One of the key working groups of the European Innovation Partnership is entitled ‘Citizen Focus’. CITyFiED was one site to testify, share and be inspired.  

From intensive consultation and engagement, school visits to biomass boilers, live testing of technologies at BBQ events and fully equipped demonstration apartments, CITyFiED has been both obliged and proactive in approaching citizens and residents around demo sites and beyond.

Despite a rich number of communication tools and face-to-face initiatives, the capacity to really empower and co-create a sustainable, collective future is still in its infancy. By participating to a broader European discussing with fellow smart cities projects, CITyFiED can derive a direct benefit and contribute to a more mature and wide scale inclusion of citizens.

Smart citizens are the backbone of a smart city was the principal rallying cry from the off, with Commissioner Violeta Bulc and keynotes bringing examples from the Netherlands, Italy and beyond; but discussions went into detail on a number of issues. The importance of political continuity to build trust and engagement over time; transmitting the urgency of a more sustainable set of practices; and the essential issue of data privacy and management.

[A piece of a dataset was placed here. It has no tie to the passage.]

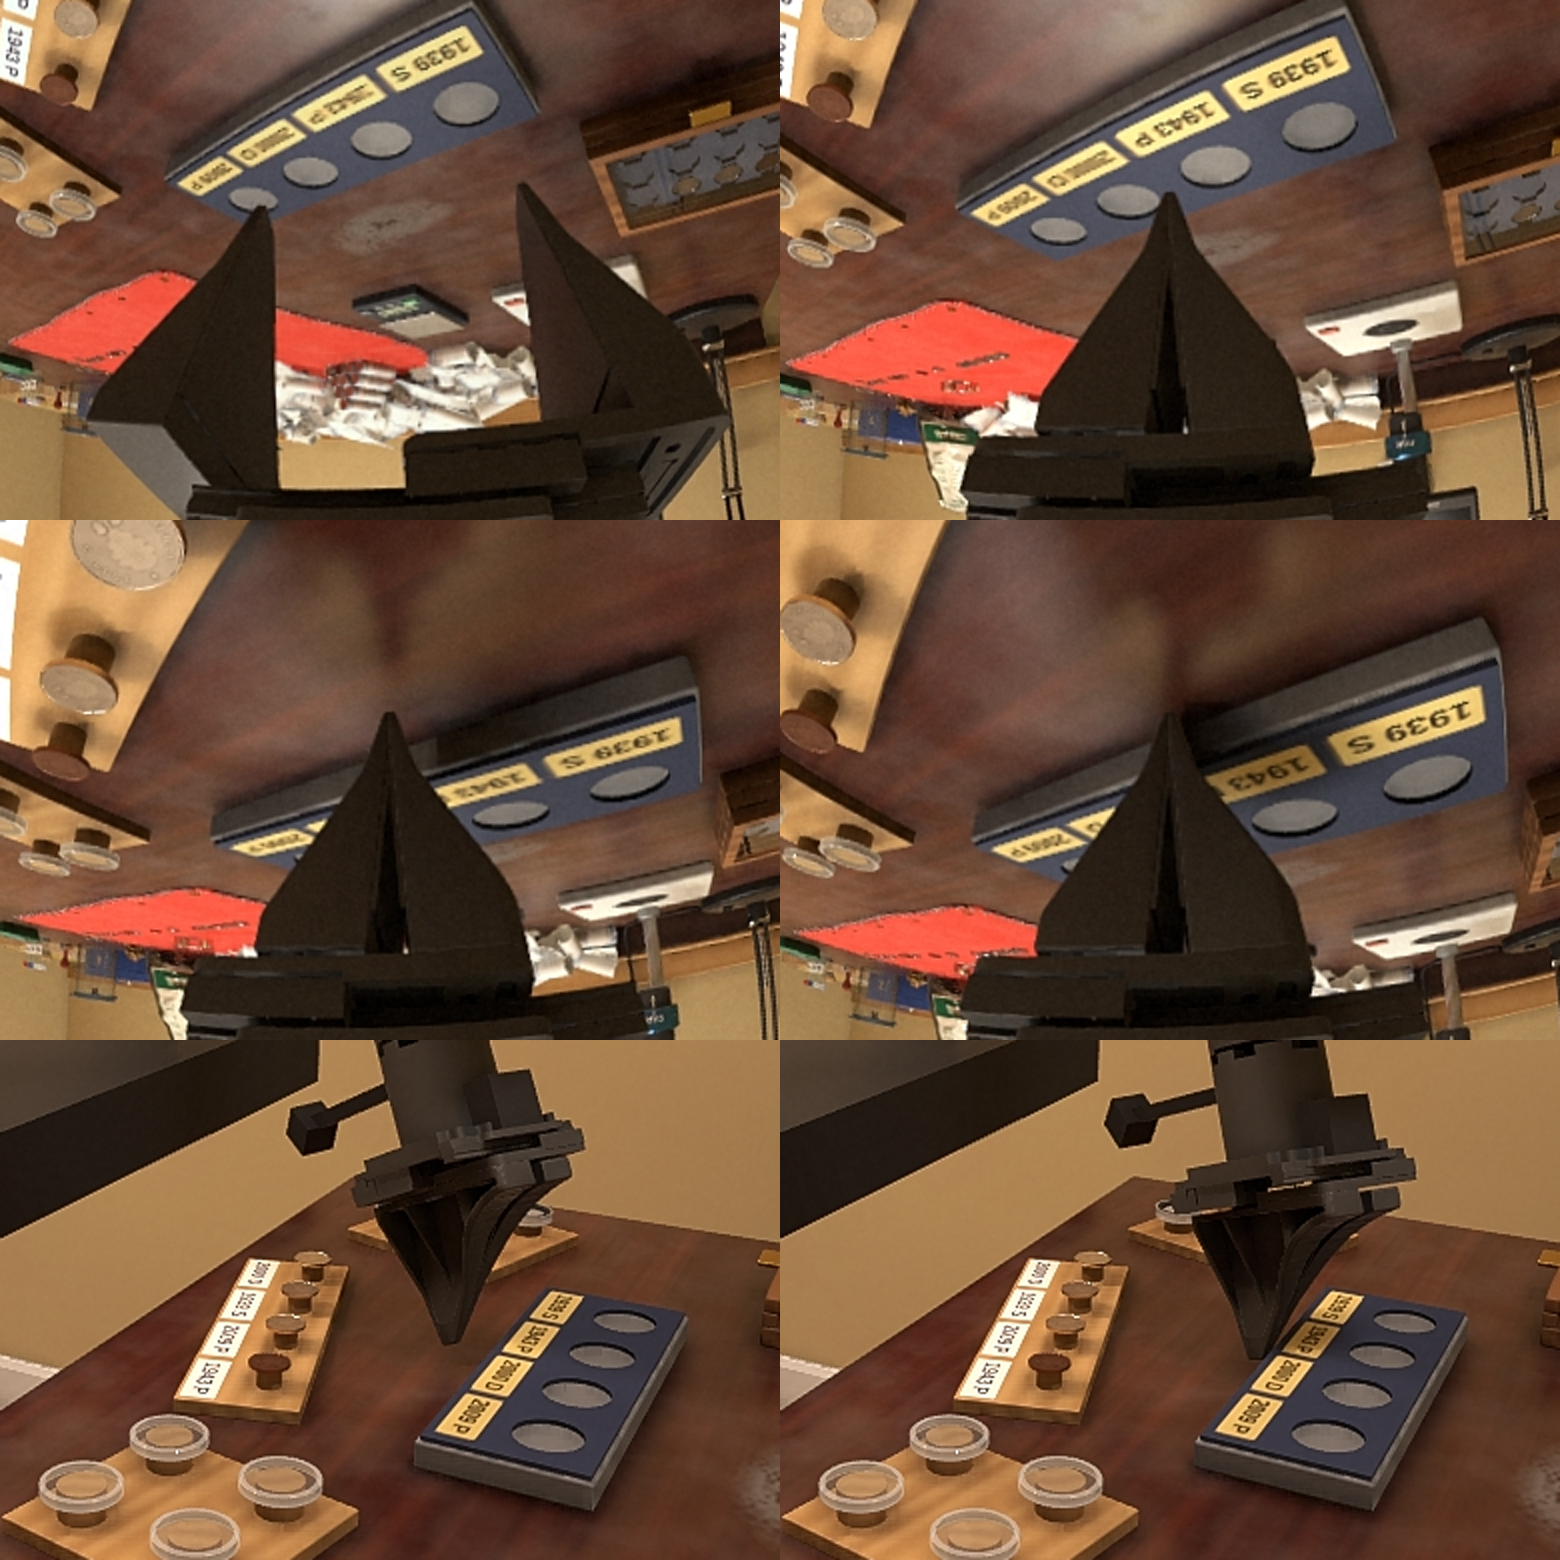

Recommendations and guidelines for implementing privacy in smart cities were hot topics of debate during the Citizen Focus breakout session.  Data is collected at every turn in a sensor-rich city giving an incredibly revealing picture of behaviour.  At the same time, the process of collecting data and the way it is ultimately used is a potential source of conflict and trust breaker between authorities and citizens.  These tensions are considered to be a key issue as the amount of data generated and public awareness on the issue grows. The privacy session also spoke about how on-going smart city initiatives can integrate privacy management to ensure compliance with the GDPR (General Data Protection regulation) and upcoming recommendations on the ‘Privacy by Design’ approach.

During the afternoon session The Inclusive Smart Cities Manifesto, a EU level policy action from the Citizen Focus Action Cluster to boost cities’ commitment towards citizen engagement, was presented and discussed. The aim is to have the Manifesto signed by at least 100 cities and officially presented at the next EIP-SCC meeting, which will take place in Brussels in November 2016. Smart Cities associations and Cities (ERRIN, ICLEI, EUROCITIES, the City of Peterborough, Eindhoven, the Scottish Cities Alliance and the Valencia Urban Innovation Foundation) actively participated in the discussion and already took a commitment towards active engagement of their member cities and public authorities to sign.  Key elements of the text are: user centric design, respect of privacy by design, inclusiveness, co-design and co-creation. Principal concepts include greater transparency, more sustainable and responsible urban innovation and harnessing the potential of technology to ensure social inclusion and quality of service delivery.

Cities and local authorities have plenty of progress to make in incorporating the values, concerns priorities and needs of its citizens. The first steps are clearly in motion and will have a considerable impact on how the urban environment is managed, services delivered and people interact with one another and the powers that govern.